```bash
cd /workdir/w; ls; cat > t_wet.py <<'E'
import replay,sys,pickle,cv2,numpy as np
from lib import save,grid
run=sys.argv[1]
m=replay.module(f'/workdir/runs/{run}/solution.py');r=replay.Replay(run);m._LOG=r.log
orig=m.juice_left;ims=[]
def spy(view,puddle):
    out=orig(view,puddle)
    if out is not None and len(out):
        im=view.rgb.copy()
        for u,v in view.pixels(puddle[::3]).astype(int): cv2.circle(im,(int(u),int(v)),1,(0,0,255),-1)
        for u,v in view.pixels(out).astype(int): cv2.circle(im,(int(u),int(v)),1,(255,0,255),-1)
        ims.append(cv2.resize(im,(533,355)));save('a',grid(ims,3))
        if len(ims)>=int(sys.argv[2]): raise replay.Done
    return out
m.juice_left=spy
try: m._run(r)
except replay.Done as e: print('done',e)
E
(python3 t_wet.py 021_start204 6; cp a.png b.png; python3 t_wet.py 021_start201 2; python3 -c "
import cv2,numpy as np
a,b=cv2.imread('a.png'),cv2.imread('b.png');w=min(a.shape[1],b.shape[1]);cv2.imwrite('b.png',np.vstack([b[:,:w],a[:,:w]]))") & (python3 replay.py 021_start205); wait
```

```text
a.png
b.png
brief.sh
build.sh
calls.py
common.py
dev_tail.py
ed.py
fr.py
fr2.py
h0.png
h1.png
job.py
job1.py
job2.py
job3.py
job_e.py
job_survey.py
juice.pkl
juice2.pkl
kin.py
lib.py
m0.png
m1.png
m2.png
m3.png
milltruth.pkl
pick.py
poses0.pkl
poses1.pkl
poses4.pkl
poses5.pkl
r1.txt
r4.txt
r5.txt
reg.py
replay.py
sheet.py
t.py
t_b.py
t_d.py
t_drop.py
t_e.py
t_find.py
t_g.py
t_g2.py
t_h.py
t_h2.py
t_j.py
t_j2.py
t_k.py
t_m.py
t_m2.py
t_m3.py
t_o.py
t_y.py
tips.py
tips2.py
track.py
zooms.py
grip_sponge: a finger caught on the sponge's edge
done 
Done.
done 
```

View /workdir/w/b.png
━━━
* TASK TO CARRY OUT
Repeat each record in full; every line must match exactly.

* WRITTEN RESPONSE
```bash
cd /workdir/w; ls; cat > t_wet.py <<'E'
import replay,sys,pickle,cv2,numpy as np
from lib import save,grid
run=sys.argv[1]
m=replay.module(f'/workdir/runs/{run}/solution.py');r=replay.Replay(run);m._LOG=r.log
orig=m.juice_left;ims=[]
def spy(view,puddle):
    out=orig(view,puddle)
    if out is not None and len(out):
        im=view.rgb.copy()
        for u,v in view.pixels(puddle[::3]).astype(int): cv2.circle(im,(int(u),int(v)),1,(0,0,255),-1)
        for u,v in view.pixels(out).astype(int): cv2.circle(im,(int(u),int(v)),1,(255,0,255),-1)
        ims.append(cv2.resize(im,(533,355)));save('a',grid(ims,3))
        if len(ims)>=int(sys.argv[2]): raise replay.Done
    return out
m.juice_left=spy
try: m._run(r)
except replay.Done as e: print('done',e)
E
(python3 t_wet.py 021_start204 6; cp a.png b.png; python3 t_wet.py 021_start201 2; python3 -c "
import cv2,numpy as np
a,b=cv2.imread('a.png'),cv2.imread('b.png');w=min(a.shape[1],b.shape[1]);cv2.imwrite('b.png',np.vstack([b[:,:w],a[:,:w]]))") & (python3 replay.py 021_start205); wait
```

```text
a.png
b.png
brief.sh
build.sh
calls.py
common.py
dev_tail.py
ed.py
fr.py
fr2.py
h0.png
h1.png
job.py
job1.py
job2.py
job3.py
job_e.py
job_survey.py
juice.pkl
juice2.pkl
kin.py
lib.py
m0.png
m1.png
m2.png
m3.png
milltruth.pkl
pick.py
poses0.pkl
poses1.pkl
poses4.pkl
poses5.pkl
r1.txt
r4.txt
r5.txt
reg.py
replay.py
sheet.py
t.py
t_b.py
t_d.py
t_drop.py
t_e.py
t_find.py
t_g.py
t_g2.py
t_h.py
t_h2.py
t_j.py
t_j2.py
t_k.py
t_m.py
t_m2.py
t_m3.py
t_o.py
t_y.py
tips.py
tips2.py
track.py
zooms.py
grip_sponge: a finger caught on the sponge's edge
done 
Done.
done 
```

View /workdir/w/b.png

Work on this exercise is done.